В прямоугольничке прихожей, в нешироком коридоре, ведшем в кухню или в ванную, стояли от пола до потолка книжные стеллажи, сводя до минимума и без того очень маленькое пространство и все-таки выгораживая уголок для письменного стола. Эрлих с гордостью щелкнул выключателем, зажглась лампочка над этим маленьким творческим уголком. У стола помещался единственный стул — рабочее место Эрлиха. Второй стул поставили сбоку, и, когда кто-нибудь из близких проходил то ли из кухни, то ли из ванной, я вставала, потому что иначе разминуться нельзя было.
Эрлих рассказывал. Как я просила — об Ильфе и Петрове. И, без моей просьбы, о Булгакове.

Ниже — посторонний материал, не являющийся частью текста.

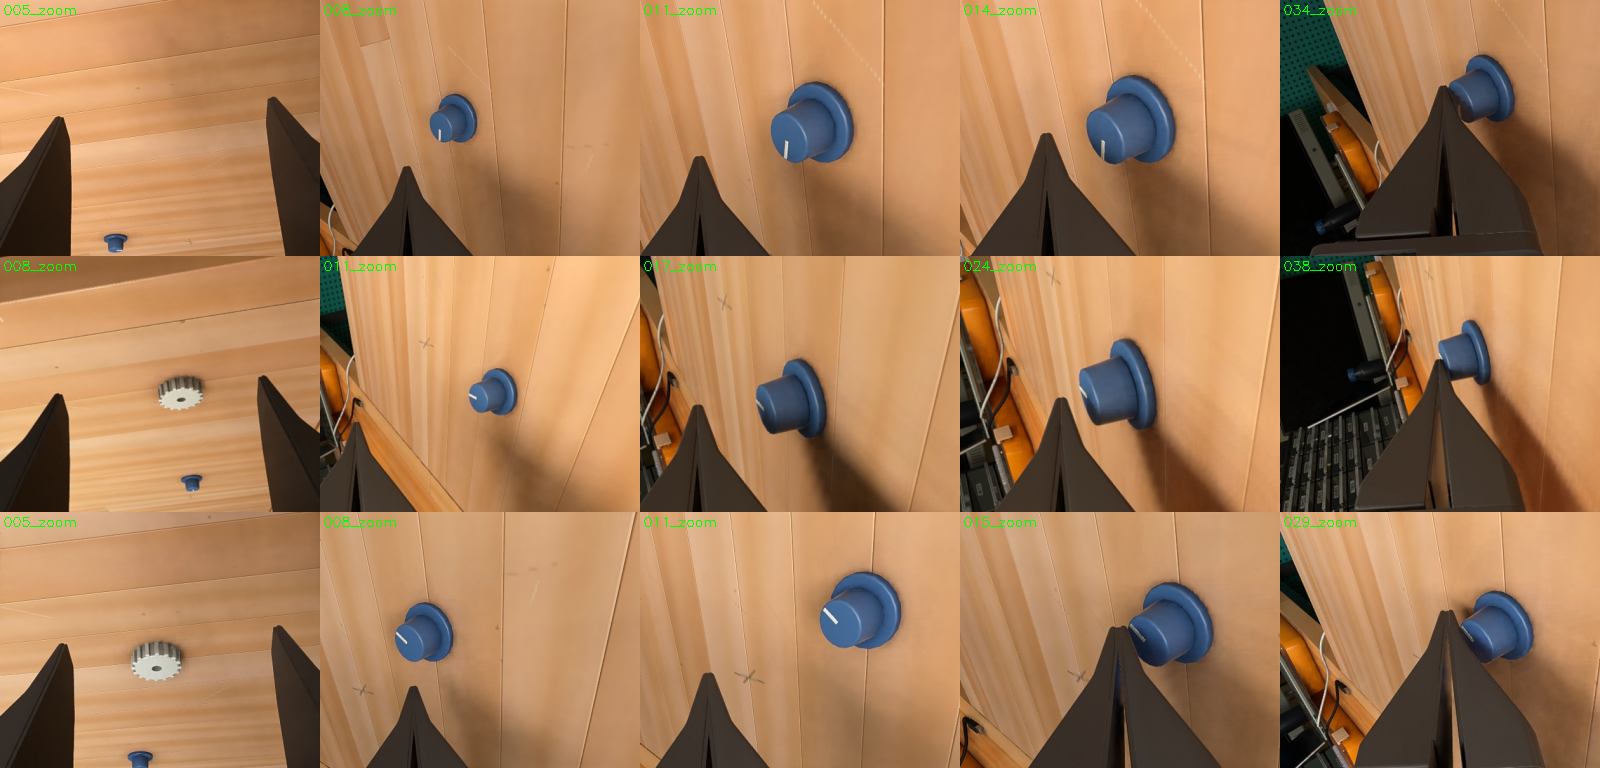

Не могу сказать, что именно он открыл мне глаза на Булгакова. Михаил Булгаков выходил из небытия сам. В 50-е годы произошло (а потом захлебнулось) чудо, подобное более позднему чуду 80-х: в советских библиотеках стали открываться «спецфонды» — огромные хранилища запрещенных, арестованных, запечатанных книг русской классики XX века. В Киеве (а я жила тогда в Киеве), в библиотеке Академии наук Украины «спецфонды» помещались в загадочных и, должно быть, глубоких подвалах. Книги в буквальном смысле слова «подымались» из заточения — наверх, в читальные залы, к свету. В этом потоке освобожденных книг явились и оба издания «Дьяволиады» Михаила Булгакова — 1925 и 1926 годов. С клеймом, впечатанным на обложке: «Не для загального вжитку», что в переводе с украинского означало: «Не для общего употребления».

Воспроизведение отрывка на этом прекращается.